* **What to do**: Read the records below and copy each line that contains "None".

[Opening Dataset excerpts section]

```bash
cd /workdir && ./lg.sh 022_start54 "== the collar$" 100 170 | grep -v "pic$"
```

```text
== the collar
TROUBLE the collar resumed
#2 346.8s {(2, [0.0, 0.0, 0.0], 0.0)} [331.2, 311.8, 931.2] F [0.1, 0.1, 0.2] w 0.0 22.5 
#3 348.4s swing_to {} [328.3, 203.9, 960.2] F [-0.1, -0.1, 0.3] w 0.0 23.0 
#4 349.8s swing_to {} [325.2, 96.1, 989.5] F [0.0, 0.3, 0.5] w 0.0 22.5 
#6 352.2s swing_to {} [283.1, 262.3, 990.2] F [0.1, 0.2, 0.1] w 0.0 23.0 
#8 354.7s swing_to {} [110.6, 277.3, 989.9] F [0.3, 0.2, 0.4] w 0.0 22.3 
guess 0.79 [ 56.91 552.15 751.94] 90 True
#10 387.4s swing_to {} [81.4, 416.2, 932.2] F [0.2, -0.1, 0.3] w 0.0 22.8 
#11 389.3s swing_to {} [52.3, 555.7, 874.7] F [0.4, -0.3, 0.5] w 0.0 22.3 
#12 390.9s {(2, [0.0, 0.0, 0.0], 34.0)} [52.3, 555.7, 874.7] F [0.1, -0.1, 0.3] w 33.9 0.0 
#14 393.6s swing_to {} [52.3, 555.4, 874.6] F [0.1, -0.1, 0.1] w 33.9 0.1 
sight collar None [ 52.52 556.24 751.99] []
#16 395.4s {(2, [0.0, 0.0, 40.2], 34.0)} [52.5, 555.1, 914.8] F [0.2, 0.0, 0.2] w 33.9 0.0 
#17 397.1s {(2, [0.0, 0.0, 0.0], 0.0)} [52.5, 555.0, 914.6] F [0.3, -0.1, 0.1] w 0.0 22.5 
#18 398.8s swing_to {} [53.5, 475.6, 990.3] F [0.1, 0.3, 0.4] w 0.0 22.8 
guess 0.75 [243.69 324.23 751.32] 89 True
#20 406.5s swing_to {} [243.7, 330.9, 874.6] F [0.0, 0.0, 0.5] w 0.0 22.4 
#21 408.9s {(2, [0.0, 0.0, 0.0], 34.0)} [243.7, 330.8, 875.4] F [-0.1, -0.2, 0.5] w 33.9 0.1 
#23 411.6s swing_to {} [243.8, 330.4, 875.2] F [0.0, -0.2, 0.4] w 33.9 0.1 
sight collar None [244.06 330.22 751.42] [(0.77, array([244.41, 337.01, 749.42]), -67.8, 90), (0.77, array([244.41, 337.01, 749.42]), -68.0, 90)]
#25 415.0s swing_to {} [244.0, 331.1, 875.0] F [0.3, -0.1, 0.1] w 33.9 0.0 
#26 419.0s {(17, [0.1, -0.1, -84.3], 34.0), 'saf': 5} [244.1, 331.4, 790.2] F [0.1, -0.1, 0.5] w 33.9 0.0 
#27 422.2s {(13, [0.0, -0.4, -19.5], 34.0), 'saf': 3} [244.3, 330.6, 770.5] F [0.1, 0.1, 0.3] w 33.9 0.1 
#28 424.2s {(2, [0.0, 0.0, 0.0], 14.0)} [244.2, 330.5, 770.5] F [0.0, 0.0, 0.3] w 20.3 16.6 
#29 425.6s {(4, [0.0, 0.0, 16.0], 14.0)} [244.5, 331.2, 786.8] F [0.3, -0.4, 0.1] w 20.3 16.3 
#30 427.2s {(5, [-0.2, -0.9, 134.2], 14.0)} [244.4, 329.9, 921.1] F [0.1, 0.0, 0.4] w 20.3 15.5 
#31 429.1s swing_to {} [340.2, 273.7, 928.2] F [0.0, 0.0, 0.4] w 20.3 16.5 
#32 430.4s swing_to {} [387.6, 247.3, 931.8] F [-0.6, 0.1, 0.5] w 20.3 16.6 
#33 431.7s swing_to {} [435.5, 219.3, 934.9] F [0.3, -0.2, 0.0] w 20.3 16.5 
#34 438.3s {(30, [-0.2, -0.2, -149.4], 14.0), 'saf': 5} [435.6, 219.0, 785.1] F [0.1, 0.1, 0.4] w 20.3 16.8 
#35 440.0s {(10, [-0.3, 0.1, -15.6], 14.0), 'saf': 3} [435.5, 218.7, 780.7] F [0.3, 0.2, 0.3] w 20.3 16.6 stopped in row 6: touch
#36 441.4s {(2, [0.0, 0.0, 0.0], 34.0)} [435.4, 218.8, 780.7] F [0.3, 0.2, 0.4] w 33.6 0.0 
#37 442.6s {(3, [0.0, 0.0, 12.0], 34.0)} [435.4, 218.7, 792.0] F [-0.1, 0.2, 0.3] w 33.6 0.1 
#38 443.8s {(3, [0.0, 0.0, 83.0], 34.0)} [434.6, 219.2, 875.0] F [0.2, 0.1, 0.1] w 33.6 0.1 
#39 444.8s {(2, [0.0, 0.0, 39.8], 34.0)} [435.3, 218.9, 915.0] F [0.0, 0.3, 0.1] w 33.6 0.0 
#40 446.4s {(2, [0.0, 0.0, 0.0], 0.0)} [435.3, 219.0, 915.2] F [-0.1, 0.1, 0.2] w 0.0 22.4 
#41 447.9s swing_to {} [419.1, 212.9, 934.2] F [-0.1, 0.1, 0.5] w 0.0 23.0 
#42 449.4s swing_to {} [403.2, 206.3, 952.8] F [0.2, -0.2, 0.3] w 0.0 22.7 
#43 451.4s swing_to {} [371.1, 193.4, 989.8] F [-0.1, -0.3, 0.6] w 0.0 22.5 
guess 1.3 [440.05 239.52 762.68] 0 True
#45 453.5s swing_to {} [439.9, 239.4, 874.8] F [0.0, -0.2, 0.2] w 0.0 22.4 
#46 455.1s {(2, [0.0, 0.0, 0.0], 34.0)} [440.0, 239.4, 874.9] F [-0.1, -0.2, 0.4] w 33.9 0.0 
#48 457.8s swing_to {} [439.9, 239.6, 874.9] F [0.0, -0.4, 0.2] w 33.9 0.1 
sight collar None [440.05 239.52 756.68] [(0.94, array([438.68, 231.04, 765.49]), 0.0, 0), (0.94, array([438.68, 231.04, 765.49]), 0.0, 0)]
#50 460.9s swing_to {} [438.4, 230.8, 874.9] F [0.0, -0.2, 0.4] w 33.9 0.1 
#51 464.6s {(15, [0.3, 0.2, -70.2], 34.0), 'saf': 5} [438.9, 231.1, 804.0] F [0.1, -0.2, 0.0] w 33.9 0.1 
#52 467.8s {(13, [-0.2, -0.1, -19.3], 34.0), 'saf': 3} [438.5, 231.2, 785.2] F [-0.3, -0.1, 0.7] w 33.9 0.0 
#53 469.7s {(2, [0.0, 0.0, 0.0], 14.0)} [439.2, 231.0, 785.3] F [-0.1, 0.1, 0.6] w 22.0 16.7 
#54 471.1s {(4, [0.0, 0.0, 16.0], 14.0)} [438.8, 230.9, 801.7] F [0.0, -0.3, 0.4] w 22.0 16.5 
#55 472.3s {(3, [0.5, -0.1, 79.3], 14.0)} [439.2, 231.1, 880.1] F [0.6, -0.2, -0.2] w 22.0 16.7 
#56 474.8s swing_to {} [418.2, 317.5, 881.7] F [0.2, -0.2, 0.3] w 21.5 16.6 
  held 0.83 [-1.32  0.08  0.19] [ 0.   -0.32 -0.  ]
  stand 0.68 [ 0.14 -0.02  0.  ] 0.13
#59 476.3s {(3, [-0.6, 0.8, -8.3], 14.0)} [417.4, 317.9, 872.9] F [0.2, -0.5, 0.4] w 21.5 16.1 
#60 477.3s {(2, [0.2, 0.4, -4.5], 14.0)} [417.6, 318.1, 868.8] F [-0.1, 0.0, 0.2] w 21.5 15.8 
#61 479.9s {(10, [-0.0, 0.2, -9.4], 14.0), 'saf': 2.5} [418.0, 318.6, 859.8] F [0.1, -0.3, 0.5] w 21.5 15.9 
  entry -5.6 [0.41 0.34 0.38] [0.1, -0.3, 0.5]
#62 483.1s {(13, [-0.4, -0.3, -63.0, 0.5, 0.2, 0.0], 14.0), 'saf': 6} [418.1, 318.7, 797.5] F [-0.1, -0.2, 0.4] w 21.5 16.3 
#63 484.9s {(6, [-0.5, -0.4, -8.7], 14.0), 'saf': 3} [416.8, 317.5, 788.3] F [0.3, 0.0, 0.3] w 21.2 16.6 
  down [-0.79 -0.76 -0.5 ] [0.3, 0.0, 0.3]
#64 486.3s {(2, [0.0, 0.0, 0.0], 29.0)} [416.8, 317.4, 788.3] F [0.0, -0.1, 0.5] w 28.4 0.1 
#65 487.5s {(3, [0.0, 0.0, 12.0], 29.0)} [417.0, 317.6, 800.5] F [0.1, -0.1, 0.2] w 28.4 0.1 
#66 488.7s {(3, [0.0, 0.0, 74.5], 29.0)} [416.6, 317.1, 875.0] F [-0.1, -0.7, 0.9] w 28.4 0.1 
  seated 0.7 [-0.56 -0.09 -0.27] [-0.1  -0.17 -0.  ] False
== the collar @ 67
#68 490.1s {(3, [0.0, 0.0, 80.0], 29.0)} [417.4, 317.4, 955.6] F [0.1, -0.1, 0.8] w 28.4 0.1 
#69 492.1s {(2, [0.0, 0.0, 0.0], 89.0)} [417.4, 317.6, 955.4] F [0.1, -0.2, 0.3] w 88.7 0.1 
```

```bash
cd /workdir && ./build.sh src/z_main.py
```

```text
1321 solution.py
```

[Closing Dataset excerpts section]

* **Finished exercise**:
sight collar None [ 52.52 556.24 751.99] []
sight collar None [244.06 330.22 751.42] [(0.77, array([244.41, 337.01, 749.42]), -67.8, 90), (0.77, array([244.41, 337.01, 749.42]), -68.0, 90)]
sight collar None [440.05 239.52 756.68] [(0.94, array([438.68, 231.04, 765.49]), 0.0, 0), (0.94, array([438.68, 231.04, 765.49]), 0.0, 0)]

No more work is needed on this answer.